No harm betting on a good cause

By Ravi S.Narasimhan (China Daily)
Updated: 2007-04-04 06:43

Some people may not know it, but a World Cup is being played now. In the part of the world I come from, it's simply the World Cup; the soccer version usually follows three years later.

Yes, cricket may be limited to South Asian countries - where it has a fanatical following and huge financial backing - and fellow Commonwealth nations. But for the last two weeks it has had global exposure for all the wrong reasons.

The murder in his Jamaica hotel room of Pakistani coach Bob Woolmer, a former England international player, has been making headlines around the world, even in countries like China where cricket is a little insect which makes a big noise.

Speculation has been rife about the motive. The common thread is that Woolmer was killed by bookies threatened that they would be exposed in a book he was to have published soon. It didn't help that Pakistan along with India, embroiled in betting scandals a few years earlier was knocked out of the tournament by an unfancied Irish team.

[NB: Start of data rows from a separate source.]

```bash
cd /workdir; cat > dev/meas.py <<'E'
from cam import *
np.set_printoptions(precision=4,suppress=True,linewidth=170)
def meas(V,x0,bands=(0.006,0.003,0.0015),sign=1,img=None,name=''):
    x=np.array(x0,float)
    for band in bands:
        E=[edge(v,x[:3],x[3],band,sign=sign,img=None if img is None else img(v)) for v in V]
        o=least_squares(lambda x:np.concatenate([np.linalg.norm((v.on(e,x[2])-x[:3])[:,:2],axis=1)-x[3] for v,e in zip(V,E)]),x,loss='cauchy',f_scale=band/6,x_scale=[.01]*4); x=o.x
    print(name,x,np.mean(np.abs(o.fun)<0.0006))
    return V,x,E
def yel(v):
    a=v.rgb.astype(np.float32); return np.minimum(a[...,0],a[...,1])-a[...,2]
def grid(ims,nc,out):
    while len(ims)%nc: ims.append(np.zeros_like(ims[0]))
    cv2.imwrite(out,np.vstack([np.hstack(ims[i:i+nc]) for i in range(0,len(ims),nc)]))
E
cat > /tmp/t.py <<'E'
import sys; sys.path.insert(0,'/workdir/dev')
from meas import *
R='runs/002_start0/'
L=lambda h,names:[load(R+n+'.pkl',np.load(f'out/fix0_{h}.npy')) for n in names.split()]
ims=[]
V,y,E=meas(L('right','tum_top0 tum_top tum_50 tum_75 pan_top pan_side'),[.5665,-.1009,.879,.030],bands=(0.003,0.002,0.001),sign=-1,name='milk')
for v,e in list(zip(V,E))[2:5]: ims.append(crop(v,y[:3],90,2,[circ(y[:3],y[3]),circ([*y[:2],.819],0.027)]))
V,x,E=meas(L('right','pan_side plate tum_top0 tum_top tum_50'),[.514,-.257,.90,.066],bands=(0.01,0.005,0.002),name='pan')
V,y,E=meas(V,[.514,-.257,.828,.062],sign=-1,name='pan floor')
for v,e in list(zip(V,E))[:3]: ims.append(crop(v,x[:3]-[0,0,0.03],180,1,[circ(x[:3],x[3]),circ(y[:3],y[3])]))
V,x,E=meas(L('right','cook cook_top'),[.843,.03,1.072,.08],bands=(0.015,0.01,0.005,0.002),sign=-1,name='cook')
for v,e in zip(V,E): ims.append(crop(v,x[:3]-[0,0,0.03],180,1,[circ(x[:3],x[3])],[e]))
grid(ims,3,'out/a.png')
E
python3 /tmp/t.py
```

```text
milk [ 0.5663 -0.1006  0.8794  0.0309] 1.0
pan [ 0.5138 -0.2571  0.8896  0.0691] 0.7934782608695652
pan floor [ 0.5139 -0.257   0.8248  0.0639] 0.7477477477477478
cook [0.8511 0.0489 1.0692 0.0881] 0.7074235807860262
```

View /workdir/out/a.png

The game has been tarnished in recent years by big-time illegal betting controlled by crime syndicates based in the Indian subcontinent and in neighboring areas. No one would put this crime in the distant Caribbean islands beyond their reach.

The explanation could be simple: Betting (except for state-sponsored lotteries) is illegal on the subcontinent, unlike in other cricketing nations like England or Australia, where residents can go online or to the local branch of any legal bookmaker for a little wager.

But is it simplistic to suggest that gambling be legalized wherever possible to reduce the criminal component? To make it fun, fair and fructiferous to the poor?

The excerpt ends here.